To compare all LLM personas against each other:

  1. 5 personas = 10 unique pairs (+ 5 self-play = 15 conditions)
  2. 10 replicates = 150 games

LLM vs. All Policies

To test how one LLM persona handles every classic strategy:

  1. 1 LLM × 6 policies = 6 conditions
  2. 10 replicates = 60 games

Viewing Results

After an experiment completes, the results page shows:

Summary Cards

  • Total games played
  • Average cooperation rate across all conditions
  • Best and worst performing matchups

Cooperation Over Time Chart

A Chart.js line plot showing sliding-window cooperation rate per round, averaged across replicates.

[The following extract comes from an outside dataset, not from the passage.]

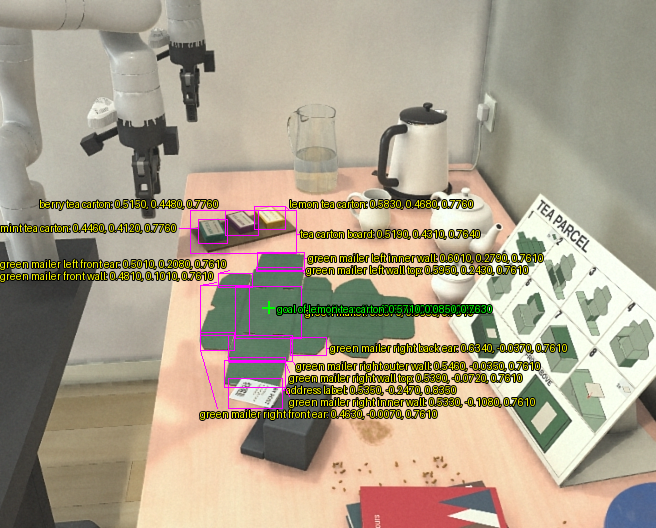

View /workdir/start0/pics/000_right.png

One line per condition. This is the key visualization for the paper.

Condition Breakdown Table

Each condition with aggregated metrics:

  • Cooperation rates (A and B)
  • Mutual cooperation / defection rates
  • Average payoff per round

Click into a condition to see individual replicate results.

Game Detail

Click into any game to see the round-by-round table:

Round Agent A Agent B Payoff A Payoff B
1 C C 3 3
2 C D 0 5
3 D D 1 1
... ... ... ... ...

Plus extended metrics: retaliation rate, forgiveness rate, exploitation rates, cooperation-over-time plots.